Mr Blobby
- Species: Psychrolutes microporos
- Died: June 2003
- Cause of death: Decompression
- Resting place: Australian Museum
- Known for: Subject of meme
- Awards: World's Ugliest Animal

= Mr Blobby (fish) =

Famous blobfish

Mr Blobby (officially designated AMS I.42771-001) was a specimen of Psychrolutes microporos, known for being the subject of an image macro meme reading "Go home evolution, you're drunk".

== Collection and photography ==
Mr Blobby was collected from the Norfolk Ridge during the NORFANZ Expedition in June 2003. Caught at a depth between 1013 and 1340 metres by the RV Tangaroa, it is 285mm long and had a parasitic copepod at the side of its mouth.

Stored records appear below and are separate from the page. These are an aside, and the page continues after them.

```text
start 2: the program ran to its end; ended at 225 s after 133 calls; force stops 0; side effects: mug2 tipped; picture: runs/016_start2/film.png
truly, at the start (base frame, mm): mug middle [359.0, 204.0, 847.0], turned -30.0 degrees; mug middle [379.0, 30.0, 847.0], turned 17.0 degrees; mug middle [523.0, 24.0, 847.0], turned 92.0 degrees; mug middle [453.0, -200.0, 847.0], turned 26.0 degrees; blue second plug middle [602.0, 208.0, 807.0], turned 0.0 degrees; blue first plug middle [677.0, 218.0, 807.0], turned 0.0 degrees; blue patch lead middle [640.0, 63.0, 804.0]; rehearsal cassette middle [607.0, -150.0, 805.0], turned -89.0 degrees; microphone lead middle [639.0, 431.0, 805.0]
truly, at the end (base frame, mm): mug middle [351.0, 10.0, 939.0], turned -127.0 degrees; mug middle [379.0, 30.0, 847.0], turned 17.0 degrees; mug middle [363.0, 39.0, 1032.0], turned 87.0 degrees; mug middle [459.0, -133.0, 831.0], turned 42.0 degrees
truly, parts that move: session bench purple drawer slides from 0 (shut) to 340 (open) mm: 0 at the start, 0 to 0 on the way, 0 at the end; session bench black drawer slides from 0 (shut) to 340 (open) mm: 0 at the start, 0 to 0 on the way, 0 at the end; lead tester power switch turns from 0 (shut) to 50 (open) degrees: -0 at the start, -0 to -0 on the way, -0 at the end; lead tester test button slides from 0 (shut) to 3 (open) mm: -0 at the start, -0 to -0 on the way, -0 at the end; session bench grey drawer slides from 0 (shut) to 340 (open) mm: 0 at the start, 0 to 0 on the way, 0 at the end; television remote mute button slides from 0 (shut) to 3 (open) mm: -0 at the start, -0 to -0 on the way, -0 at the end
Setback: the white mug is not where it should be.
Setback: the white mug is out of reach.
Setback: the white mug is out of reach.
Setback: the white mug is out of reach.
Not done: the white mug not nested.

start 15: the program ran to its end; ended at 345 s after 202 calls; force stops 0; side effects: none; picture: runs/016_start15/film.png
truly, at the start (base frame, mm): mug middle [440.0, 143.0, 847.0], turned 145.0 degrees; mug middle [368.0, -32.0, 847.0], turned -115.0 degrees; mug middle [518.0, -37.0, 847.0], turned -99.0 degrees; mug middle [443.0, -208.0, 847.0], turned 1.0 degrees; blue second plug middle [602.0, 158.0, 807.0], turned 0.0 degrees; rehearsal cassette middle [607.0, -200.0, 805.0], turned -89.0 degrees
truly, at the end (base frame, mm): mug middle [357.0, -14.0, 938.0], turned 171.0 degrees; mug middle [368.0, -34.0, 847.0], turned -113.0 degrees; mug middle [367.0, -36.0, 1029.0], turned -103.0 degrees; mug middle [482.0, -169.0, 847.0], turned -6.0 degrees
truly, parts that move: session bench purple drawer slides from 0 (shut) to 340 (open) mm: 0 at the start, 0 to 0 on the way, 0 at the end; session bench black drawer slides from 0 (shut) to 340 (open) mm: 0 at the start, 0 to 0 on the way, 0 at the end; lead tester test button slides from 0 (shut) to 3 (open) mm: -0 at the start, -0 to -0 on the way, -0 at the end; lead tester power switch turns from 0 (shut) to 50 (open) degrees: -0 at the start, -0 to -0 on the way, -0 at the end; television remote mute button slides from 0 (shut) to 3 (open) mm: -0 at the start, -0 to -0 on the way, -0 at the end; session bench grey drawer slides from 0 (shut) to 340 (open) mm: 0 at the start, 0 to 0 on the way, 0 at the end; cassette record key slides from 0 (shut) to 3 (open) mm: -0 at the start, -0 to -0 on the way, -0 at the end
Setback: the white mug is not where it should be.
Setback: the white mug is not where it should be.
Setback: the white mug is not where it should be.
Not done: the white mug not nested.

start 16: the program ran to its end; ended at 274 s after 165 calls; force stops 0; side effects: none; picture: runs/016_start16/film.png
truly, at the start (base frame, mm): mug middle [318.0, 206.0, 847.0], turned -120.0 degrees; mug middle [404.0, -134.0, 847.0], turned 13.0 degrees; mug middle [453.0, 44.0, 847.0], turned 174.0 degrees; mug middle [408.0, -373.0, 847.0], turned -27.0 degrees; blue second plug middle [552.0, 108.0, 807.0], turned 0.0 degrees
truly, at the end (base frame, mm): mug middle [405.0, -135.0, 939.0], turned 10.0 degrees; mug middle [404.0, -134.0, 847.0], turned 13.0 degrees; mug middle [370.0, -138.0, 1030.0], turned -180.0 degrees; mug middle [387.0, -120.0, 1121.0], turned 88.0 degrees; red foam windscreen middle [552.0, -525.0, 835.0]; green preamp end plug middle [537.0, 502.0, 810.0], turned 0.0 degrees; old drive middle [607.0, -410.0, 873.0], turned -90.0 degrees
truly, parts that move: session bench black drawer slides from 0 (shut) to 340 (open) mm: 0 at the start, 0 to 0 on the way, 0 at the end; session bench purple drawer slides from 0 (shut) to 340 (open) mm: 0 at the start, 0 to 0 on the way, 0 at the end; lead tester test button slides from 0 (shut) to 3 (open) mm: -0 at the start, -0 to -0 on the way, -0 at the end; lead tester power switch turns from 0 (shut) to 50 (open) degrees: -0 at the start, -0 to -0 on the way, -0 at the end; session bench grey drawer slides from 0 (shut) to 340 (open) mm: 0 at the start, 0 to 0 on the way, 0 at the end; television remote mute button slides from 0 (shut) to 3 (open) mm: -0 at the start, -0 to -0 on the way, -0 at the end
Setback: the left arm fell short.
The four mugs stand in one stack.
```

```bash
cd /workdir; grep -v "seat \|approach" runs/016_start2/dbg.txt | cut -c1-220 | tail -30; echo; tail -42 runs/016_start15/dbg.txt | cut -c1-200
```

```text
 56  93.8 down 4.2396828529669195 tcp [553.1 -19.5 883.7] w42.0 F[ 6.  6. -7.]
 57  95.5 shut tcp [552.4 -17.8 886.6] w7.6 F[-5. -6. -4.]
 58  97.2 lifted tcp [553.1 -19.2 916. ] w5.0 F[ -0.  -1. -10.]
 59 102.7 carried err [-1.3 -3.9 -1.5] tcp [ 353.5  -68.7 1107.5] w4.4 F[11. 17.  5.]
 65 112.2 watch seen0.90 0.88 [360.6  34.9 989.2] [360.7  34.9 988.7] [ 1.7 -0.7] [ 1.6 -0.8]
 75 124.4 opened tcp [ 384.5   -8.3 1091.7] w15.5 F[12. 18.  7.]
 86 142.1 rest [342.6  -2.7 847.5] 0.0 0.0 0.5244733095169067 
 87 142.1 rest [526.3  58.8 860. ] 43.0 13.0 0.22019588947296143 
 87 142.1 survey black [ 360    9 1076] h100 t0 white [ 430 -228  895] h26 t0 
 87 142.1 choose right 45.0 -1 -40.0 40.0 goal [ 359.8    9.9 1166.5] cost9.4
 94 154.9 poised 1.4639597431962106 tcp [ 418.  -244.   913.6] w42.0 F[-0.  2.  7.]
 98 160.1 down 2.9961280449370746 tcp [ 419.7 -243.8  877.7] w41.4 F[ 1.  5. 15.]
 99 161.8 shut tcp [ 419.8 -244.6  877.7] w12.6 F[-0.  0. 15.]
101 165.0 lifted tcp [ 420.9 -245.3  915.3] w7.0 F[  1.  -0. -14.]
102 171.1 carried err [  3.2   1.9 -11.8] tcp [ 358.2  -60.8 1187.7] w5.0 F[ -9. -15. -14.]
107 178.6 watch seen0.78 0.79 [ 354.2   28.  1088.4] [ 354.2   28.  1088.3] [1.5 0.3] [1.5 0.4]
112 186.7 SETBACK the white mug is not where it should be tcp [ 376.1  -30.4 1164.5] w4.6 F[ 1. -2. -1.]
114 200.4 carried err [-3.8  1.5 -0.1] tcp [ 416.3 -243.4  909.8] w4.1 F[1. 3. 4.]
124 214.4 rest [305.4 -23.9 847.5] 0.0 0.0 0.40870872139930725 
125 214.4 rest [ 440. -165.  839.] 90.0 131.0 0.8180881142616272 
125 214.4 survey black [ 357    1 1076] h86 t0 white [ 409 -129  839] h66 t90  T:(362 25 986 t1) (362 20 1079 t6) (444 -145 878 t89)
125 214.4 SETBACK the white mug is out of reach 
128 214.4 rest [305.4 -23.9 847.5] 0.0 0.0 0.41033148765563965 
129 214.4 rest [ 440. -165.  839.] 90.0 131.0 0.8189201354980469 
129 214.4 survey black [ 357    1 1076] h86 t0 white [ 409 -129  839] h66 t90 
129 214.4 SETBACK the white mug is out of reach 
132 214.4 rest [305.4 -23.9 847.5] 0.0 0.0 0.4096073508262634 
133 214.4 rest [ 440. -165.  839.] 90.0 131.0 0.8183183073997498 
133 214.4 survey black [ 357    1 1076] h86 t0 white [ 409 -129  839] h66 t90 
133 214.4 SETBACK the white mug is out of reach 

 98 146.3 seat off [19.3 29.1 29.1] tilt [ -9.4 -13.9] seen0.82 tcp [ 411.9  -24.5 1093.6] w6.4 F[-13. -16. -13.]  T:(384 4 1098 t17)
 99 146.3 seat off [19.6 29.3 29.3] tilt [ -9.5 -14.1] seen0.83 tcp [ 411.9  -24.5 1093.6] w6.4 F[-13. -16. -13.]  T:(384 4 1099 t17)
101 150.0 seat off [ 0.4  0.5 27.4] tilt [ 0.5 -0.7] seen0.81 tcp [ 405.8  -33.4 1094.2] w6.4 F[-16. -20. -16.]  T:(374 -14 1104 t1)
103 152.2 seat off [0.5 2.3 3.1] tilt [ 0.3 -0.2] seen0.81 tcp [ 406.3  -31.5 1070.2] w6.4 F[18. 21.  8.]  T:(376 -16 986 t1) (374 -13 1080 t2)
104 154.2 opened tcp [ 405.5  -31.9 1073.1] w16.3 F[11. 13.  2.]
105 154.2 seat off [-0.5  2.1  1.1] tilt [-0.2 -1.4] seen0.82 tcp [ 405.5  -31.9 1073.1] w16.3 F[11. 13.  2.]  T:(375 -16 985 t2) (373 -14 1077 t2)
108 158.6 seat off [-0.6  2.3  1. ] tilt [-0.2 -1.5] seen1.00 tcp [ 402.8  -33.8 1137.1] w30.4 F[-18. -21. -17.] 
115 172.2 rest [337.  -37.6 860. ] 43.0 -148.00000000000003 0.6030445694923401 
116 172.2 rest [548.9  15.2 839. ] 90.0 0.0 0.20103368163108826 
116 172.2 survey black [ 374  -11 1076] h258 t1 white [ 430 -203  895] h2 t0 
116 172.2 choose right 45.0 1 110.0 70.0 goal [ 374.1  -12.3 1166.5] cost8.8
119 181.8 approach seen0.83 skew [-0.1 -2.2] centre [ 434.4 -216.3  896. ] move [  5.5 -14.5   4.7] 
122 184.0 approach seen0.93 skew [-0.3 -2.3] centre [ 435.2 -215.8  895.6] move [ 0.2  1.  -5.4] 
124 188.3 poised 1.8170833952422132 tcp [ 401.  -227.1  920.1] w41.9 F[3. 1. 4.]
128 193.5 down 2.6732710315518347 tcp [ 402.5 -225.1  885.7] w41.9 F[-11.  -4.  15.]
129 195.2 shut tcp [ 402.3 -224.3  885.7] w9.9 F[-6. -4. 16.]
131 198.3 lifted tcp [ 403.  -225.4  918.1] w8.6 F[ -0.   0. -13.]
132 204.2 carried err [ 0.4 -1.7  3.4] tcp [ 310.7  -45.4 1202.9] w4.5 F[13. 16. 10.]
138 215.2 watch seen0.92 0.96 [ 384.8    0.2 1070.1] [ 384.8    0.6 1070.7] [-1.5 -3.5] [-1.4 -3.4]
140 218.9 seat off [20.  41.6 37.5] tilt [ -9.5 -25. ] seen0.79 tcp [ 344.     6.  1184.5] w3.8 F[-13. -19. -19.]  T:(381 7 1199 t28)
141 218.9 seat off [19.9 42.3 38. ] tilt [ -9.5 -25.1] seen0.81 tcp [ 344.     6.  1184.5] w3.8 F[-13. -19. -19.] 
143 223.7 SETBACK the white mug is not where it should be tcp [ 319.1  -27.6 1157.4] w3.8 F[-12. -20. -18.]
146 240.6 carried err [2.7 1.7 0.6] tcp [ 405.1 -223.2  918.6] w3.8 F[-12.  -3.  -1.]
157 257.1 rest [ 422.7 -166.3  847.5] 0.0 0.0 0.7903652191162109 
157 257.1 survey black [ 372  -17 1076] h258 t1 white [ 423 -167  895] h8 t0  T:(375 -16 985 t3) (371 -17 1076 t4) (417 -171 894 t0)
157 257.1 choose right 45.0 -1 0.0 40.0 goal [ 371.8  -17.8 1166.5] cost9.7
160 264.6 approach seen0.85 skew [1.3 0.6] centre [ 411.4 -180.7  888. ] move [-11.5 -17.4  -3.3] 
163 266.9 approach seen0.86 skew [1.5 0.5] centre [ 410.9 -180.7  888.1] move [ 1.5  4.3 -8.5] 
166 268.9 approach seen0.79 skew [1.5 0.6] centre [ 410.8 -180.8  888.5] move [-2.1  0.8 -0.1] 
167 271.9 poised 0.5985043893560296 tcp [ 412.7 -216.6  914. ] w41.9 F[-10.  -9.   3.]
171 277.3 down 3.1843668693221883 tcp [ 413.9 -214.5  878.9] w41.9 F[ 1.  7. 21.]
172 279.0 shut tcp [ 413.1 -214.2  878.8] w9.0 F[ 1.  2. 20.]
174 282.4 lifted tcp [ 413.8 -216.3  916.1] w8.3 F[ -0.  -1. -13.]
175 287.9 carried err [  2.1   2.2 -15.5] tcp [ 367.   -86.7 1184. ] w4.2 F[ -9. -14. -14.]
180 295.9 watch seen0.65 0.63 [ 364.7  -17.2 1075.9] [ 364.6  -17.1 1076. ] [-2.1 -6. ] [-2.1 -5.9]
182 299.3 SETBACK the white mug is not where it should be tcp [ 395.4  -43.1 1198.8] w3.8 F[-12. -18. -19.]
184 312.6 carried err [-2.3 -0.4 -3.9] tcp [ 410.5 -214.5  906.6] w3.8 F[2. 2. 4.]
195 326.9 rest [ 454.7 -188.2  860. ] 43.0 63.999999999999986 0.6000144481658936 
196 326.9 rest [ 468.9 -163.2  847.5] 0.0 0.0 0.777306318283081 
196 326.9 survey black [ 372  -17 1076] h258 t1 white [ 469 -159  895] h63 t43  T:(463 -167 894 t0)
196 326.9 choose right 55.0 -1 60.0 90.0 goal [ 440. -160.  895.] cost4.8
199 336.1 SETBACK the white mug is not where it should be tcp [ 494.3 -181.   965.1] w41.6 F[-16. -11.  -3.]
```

Due to high pressure in P. microporos natural habitat, their appearance resembles a tadpole-shaped fish with tapered tails rather than the soft, swollen appearance in the photograph, which is a result of barotrauma (cell rupturing due to differences in pressure) caused by rapid decompression as it is brought to the surface.

It was photographed in this state by Kerryn Parkinson, Australian Museum ichthyologist. After taking a more standard scientific image of the specimen, Parkinson decided it was "comical, charismatic and grumpy", photographing it from the front as well.

== Media profile ==
In 2010, the photograph was featured in the Australian television show The Gruen Transfer, where advertising agencies were asked to design campaigns to 'save the blobfish'.

Mr Blobby's profile was raised again when it won the title of ugliest animal in the world in 2013, a competition run by the Ugly Animal Preservation Society with the goal of drawing attention to less charismatic species.

Mr Blobby appeared in the 2018 book You're Called What? by Kes Gray.

== Scientific significance ==
Though not a taxonomically significant specimen of Psychrolutidae, Mr Blobby has been described as indicative of the limited knowledge humans have of ocean fauna.

Mr Blobby is stored at the Australian Museum's Ichthyology Collection in 70% ethyl alcohol. This process has shrunk the specimen, and it now appears closer to its undersea form.